The S1 paper suggests that the rational models are monitored with a process called Fine-Tuning (SFT) can be used with a relatively small datasate, where an AI model is clearly instructed to duplicate the specific behavior in a dataset. DEPSEC for the answer training of SFT Openai and 1, 1, the larger size is cheaper than the learning method of reinforcement.
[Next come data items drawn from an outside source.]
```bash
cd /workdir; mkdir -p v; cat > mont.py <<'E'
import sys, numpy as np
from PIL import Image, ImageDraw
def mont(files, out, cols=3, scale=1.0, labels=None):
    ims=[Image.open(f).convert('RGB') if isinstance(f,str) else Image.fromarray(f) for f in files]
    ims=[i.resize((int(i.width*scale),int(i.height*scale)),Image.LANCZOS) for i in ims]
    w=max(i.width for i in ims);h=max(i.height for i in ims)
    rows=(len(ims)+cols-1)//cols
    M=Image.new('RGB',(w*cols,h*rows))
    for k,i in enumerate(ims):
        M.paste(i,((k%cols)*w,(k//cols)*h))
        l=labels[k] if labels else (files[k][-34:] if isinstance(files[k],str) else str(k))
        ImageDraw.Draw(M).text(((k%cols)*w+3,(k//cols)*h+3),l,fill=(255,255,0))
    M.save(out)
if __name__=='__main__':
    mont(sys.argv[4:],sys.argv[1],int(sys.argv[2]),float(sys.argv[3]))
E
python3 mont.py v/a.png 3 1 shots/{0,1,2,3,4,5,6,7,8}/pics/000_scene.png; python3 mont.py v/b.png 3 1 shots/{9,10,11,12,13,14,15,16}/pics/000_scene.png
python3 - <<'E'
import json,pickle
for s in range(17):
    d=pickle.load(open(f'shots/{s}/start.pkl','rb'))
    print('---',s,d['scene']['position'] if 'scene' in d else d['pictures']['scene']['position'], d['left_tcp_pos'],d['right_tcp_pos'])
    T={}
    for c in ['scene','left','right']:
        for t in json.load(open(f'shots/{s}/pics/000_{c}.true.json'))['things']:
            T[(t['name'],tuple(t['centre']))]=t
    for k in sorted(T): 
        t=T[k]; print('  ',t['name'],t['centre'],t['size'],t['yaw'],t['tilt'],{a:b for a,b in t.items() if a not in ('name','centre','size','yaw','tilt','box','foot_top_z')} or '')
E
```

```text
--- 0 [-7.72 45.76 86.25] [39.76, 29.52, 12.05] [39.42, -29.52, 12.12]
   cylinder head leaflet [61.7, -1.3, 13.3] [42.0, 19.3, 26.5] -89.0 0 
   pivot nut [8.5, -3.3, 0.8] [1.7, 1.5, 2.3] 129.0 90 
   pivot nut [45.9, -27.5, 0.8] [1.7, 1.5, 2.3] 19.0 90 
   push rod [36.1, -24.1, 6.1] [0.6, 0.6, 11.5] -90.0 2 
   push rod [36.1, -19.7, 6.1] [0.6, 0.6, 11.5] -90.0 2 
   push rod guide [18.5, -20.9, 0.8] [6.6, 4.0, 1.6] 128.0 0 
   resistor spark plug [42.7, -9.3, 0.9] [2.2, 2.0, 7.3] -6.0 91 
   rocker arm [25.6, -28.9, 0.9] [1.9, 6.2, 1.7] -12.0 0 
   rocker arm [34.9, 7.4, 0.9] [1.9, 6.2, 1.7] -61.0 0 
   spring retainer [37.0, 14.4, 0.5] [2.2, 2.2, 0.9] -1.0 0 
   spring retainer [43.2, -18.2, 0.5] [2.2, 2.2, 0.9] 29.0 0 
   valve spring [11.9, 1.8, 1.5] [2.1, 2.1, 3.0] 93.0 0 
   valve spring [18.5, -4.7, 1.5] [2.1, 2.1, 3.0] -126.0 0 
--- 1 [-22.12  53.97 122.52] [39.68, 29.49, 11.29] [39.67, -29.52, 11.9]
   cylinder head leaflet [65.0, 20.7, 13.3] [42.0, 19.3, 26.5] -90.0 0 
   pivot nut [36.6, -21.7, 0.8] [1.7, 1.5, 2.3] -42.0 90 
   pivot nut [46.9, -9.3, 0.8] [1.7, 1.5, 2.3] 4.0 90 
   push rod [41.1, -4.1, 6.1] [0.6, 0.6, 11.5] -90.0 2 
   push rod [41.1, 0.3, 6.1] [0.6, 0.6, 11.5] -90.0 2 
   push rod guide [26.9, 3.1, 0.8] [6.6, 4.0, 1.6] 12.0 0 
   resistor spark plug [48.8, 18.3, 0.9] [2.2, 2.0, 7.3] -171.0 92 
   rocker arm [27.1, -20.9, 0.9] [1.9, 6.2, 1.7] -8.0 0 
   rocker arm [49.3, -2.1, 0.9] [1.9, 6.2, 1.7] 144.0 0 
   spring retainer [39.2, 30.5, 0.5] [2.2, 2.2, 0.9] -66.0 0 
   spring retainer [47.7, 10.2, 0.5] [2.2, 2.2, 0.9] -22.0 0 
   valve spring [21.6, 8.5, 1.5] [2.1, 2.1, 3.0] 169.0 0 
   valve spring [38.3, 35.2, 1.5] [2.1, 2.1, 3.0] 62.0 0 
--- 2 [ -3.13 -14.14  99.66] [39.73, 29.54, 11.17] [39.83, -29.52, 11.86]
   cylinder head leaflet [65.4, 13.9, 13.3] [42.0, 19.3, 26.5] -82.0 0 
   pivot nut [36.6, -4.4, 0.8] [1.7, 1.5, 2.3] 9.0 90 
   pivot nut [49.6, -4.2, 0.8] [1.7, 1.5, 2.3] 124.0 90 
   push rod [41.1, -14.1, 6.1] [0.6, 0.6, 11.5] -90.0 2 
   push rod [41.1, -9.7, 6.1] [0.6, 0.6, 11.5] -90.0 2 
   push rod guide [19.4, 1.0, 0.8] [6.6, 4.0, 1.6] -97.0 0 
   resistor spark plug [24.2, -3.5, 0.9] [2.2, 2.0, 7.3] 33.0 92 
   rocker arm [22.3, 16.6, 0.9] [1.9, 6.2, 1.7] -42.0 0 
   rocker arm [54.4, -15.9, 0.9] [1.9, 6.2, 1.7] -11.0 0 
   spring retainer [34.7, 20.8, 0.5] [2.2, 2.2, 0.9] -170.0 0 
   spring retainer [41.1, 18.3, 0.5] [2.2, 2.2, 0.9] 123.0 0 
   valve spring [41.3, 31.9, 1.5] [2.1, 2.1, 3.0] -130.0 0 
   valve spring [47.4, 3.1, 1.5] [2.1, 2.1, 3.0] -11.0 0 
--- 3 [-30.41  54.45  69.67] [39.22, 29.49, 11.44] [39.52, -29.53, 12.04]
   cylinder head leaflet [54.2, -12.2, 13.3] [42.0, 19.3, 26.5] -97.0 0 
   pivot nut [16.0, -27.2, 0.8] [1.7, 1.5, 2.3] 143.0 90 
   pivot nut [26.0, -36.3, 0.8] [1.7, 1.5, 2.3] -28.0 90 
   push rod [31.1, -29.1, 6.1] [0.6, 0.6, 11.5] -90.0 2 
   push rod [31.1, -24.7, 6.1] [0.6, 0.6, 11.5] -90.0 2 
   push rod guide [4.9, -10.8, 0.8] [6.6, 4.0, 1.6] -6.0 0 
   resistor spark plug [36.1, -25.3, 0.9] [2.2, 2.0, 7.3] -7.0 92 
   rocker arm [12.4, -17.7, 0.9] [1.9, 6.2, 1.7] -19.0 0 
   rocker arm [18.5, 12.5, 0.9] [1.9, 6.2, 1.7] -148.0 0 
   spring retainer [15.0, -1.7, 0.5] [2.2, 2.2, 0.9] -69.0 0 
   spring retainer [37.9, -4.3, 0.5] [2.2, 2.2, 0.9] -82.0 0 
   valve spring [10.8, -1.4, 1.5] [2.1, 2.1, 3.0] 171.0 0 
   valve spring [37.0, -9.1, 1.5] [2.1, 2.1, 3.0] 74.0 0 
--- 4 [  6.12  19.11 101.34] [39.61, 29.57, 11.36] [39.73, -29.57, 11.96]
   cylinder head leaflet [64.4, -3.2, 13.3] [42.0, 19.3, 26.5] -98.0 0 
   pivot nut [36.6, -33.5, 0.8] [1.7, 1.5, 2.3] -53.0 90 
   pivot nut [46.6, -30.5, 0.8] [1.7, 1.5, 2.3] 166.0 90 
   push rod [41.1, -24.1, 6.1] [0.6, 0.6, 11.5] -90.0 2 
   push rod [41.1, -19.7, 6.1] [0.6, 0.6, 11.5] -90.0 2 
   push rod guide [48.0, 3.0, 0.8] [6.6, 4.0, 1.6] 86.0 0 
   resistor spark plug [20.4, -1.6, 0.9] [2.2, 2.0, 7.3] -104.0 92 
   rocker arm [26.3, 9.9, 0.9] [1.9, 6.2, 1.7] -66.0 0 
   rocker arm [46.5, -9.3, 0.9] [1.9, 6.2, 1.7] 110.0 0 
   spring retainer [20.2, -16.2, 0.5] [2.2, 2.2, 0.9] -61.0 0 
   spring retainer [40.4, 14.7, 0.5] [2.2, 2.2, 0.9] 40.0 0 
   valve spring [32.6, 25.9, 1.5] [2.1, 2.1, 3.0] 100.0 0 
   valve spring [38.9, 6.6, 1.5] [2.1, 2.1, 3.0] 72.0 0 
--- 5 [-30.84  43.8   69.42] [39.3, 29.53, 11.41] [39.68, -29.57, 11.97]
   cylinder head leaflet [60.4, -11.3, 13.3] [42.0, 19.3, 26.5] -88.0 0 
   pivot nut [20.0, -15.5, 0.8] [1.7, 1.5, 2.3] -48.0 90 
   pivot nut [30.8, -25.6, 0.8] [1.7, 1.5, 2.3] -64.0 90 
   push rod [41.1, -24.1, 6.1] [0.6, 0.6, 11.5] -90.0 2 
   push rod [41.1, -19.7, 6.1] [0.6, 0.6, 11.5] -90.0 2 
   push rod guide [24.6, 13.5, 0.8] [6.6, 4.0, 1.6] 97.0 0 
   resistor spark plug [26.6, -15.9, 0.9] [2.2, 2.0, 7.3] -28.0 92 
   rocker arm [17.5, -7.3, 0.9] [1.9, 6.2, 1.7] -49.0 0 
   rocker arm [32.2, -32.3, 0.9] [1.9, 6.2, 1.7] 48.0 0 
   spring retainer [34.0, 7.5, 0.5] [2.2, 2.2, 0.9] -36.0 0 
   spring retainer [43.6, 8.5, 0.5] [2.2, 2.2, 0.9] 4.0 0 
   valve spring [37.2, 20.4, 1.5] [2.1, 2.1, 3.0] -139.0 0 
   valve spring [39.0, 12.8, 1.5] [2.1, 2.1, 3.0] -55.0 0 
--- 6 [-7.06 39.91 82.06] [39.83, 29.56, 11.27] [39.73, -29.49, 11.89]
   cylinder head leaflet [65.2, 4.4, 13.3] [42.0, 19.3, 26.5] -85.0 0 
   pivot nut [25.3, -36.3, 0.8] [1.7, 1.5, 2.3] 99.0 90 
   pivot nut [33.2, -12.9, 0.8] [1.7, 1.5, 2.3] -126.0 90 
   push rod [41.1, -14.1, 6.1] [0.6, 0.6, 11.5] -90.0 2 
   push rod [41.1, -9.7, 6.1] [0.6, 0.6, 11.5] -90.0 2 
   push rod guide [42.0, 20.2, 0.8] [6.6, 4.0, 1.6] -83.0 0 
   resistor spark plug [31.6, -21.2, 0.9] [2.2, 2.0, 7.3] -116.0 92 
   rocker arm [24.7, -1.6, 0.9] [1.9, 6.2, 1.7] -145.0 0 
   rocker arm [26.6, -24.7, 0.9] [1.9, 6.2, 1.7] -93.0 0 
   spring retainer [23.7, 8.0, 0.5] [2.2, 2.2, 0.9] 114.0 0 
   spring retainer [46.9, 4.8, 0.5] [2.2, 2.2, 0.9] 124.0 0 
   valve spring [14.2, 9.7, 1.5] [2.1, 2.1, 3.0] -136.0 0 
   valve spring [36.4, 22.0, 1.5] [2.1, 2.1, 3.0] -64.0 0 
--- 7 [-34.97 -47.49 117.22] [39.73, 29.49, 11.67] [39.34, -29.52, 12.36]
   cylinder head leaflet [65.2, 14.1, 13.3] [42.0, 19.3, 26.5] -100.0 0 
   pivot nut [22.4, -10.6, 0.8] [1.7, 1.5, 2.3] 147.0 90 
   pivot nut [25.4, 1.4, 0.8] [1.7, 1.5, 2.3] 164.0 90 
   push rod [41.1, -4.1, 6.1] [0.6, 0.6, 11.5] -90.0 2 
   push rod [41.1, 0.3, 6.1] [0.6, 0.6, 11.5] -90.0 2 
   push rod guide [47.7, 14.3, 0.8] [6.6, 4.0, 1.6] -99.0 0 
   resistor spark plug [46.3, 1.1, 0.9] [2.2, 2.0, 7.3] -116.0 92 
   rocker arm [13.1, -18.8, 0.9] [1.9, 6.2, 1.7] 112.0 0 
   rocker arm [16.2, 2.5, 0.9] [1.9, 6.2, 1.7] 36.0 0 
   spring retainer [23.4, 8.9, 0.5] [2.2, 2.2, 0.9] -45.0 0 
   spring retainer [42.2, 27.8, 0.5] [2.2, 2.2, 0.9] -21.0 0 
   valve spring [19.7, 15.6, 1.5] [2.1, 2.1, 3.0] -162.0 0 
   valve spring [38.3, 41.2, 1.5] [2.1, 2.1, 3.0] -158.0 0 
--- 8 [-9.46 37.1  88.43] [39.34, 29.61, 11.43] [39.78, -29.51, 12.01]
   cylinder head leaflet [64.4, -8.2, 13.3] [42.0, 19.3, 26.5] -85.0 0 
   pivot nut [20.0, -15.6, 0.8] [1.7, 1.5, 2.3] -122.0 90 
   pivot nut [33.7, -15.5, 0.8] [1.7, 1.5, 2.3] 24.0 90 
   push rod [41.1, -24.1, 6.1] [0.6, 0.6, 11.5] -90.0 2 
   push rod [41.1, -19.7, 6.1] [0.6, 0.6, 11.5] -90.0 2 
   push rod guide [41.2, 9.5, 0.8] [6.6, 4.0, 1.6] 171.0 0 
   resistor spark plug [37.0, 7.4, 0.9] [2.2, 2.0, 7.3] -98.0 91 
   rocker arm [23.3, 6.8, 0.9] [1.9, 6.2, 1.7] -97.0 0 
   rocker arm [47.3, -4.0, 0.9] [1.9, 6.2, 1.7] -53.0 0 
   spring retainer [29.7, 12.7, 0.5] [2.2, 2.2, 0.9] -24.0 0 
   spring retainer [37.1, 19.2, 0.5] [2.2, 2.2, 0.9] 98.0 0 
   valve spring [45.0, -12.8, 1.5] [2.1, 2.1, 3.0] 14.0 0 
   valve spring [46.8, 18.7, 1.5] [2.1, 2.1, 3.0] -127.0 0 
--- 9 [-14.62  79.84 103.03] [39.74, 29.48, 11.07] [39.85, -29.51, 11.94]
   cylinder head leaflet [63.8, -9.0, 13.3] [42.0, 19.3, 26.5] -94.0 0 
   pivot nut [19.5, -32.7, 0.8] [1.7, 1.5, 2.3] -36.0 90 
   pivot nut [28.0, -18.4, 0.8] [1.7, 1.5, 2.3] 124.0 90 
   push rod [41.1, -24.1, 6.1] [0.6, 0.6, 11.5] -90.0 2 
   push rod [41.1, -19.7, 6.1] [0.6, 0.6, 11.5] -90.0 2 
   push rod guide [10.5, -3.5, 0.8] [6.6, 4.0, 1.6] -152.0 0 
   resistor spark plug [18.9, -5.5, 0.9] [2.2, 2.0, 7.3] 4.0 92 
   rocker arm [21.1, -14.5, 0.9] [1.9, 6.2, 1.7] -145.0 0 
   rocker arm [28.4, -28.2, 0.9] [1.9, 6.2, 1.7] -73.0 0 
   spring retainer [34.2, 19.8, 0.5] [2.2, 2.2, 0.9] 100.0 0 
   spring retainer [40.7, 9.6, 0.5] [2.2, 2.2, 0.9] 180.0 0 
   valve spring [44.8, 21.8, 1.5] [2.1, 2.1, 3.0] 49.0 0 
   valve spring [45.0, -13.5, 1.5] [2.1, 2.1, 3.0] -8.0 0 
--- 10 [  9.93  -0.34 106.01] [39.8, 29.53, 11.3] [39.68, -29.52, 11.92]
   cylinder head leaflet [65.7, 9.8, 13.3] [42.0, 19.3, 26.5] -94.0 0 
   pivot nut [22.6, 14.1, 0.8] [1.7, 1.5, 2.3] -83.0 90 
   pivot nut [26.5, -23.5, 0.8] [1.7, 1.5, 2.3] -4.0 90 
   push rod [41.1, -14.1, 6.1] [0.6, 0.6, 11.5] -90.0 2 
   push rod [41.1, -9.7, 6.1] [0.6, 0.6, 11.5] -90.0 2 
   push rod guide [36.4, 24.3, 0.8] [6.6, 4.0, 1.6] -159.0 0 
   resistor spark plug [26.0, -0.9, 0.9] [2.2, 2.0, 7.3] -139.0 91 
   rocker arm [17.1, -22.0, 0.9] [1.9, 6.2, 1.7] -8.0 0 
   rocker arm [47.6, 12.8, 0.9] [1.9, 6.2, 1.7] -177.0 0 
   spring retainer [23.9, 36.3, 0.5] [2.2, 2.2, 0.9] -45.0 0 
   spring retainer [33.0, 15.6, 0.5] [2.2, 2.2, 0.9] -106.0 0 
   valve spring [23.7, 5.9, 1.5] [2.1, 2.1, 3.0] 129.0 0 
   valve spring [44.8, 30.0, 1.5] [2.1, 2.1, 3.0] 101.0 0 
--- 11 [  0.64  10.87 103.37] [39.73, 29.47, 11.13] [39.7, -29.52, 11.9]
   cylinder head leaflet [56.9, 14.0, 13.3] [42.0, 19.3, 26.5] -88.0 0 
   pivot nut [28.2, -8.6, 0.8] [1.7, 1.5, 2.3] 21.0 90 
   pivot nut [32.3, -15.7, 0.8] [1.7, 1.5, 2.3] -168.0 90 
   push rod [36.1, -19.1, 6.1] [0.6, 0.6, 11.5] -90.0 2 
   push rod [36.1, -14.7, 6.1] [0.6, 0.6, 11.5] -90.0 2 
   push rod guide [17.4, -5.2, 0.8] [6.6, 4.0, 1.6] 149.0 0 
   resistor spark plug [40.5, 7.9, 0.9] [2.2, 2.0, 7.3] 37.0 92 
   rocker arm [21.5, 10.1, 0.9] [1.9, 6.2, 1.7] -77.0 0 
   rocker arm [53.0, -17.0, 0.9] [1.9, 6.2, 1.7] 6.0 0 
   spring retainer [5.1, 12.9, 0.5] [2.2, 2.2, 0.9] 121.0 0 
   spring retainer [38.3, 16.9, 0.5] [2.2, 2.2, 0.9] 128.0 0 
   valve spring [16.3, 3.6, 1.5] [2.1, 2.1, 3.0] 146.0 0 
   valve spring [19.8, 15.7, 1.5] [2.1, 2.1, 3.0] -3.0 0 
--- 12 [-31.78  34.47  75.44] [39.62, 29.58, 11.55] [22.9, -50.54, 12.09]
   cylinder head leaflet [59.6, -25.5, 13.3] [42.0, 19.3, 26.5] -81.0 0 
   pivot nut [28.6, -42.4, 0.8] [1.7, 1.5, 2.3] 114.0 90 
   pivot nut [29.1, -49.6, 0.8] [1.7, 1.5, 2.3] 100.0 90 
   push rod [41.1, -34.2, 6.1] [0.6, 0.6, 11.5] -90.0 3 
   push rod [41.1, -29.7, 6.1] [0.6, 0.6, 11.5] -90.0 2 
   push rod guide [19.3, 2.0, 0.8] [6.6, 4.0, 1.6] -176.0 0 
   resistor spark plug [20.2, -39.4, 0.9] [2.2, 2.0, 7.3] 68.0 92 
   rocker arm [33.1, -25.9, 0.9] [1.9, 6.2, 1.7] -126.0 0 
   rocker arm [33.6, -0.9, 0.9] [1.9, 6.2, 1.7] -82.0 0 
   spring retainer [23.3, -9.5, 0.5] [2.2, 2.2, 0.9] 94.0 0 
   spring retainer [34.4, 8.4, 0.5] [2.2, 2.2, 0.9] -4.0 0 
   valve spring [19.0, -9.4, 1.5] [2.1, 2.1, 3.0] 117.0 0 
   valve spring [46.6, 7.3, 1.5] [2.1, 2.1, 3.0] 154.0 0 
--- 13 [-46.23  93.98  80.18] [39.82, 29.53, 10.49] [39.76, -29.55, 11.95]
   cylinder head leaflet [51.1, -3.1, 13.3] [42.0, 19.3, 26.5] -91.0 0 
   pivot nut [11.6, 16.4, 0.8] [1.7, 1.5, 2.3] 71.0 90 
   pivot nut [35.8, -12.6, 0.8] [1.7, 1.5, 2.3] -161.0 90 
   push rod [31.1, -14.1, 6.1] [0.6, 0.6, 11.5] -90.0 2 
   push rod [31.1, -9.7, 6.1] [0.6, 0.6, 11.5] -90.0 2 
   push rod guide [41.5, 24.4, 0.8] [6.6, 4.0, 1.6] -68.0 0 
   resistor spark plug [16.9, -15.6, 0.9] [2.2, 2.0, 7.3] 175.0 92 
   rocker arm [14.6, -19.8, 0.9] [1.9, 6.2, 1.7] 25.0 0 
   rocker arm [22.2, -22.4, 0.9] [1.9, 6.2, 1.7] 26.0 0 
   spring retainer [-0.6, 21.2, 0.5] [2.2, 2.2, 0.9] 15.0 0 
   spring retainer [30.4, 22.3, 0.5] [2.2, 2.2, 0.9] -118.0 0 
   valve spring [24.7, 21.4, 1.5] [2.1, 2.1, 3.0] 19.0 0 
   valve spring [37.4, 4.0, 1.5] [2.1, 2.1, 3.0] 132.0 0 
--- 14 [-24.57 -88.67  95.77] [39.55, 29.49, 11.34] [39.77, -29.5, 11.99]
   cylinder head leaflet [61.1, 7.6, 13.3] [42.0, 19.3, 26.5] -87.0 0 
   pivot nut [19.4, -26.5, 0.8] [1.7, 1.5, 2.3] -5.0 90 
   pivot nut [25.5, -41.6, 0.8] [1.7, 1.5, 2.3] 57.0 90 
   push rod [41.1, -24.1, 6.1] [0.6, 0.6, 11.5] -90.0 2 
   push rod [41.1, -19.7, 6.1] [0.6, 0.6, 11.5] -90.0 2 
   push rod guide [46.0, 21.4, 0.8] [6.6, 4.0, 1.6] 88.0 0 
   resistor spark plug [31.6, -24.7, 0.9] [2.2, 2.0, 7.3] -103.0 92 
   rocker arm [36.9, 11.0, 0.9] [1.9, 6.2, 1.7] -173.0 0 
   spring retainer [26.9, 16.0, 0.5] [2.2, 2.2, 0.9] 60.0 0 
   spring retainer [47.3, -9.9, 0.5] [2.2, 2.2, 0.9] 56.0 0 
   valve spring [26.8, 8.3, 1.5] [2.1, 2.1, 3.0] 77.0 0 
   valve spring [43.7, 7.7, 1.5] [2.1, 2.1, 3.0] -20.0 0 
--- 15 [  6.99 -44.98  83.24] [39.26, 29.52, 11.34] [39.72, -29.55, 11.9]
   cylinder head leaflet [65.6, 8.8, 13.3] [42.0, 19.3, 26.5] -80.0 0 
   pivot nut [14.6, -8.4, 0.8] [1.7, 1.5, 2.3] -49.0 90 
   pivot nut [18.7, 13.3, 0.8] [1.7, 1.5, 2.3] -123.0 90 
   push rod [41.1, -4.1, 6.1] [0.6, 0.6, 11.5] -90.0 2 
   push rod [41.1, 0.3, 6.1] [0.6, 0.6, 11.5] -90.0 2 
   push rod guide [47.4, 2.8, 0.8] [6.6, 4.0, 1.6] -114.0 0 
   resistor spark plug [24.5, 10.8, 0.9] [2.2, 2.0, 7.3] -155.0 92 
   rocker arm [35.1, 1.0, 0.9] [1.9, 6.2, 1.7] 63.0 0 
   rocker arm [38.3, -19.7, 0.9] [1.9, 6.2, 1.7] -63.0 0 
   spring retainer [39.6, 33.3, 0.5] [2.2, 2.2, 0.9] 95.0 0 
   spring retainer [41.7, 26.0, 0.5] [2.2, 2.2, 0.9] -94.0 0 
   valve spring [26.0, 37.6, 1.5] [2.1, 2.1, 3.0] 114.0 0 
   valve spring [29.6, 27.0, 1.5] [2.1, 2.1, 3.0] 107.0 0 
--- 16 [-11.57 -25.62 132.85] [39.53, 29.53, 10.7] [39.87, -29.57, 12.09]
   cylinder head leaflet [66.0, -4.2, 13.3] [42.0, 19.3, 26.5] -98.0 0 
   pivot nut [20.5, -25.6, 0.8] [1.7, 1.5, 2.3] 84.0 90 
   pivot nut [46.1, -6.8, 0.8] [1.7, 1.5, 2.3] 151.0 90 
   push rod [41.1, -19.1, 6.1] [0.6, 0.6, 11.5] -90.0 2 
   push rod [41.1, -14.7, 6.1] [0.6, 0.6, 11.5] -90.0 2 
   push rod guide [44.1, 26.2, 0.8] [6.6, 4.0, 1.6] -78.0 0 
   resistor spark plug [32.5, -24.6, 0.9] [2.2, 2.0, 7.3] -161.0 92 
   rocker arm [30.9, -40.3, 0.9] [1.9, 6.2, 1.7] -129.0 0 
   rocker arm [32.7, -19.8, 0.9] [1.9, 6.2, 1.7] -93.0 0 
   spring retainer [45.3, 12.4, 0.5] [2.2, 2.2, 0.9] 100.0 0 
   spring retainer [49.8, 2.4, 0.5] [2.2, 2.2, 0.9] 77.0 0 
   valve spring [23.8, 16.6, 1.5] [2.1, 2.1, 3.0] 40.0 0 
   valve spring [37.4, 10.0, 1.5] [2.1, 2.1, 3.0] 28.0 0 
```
Google’s Google AI Studio platform, with the daily rate limit, provides the 2.5 flash Thinking experimentally. However, its conditions prohibit its models opposite engineering to develop services that compete with Google’s own AI offers. We arrived on Google for comments.
S1 Alibaba-owned Chinese AI Lab is based on a small, off-shield AI model, which is available for free download. For S1 training, researchers only created a dataset of curates with 1000 caution, as well as answers to those questions, as well as the “Thought” process behind each answer from Google’s Gemi 2.0 flash thought experiment.
After the S1 training, which took less than 30 minutes using 16 Nvidia H 100 GPU, S1 achieved strong performance in some AI benchmarks, researchers said. Stanford researcher Niklas Muinighf, working on the project, told TechCrunch that he could rent the required count for about $ 20 today.
Researchers used a nifty technique to double-check the work of S1 and extend its “thoughts” time: they asked to wait. The word “wait” during the reason S1’s argument helped the model to come to a bit more accurate answer according to the paper.
In 2025, Meta, Google and Microsoft Plan a few billion dollars investment in AI infrastructureWhich will be partially training for the next generation of AI models. That level of investment to push the envelope of AI innovation may still be necessary. Distribution AI model’s ability has shown as a good method to recover cheap, but it does not create new AI models than what is available today.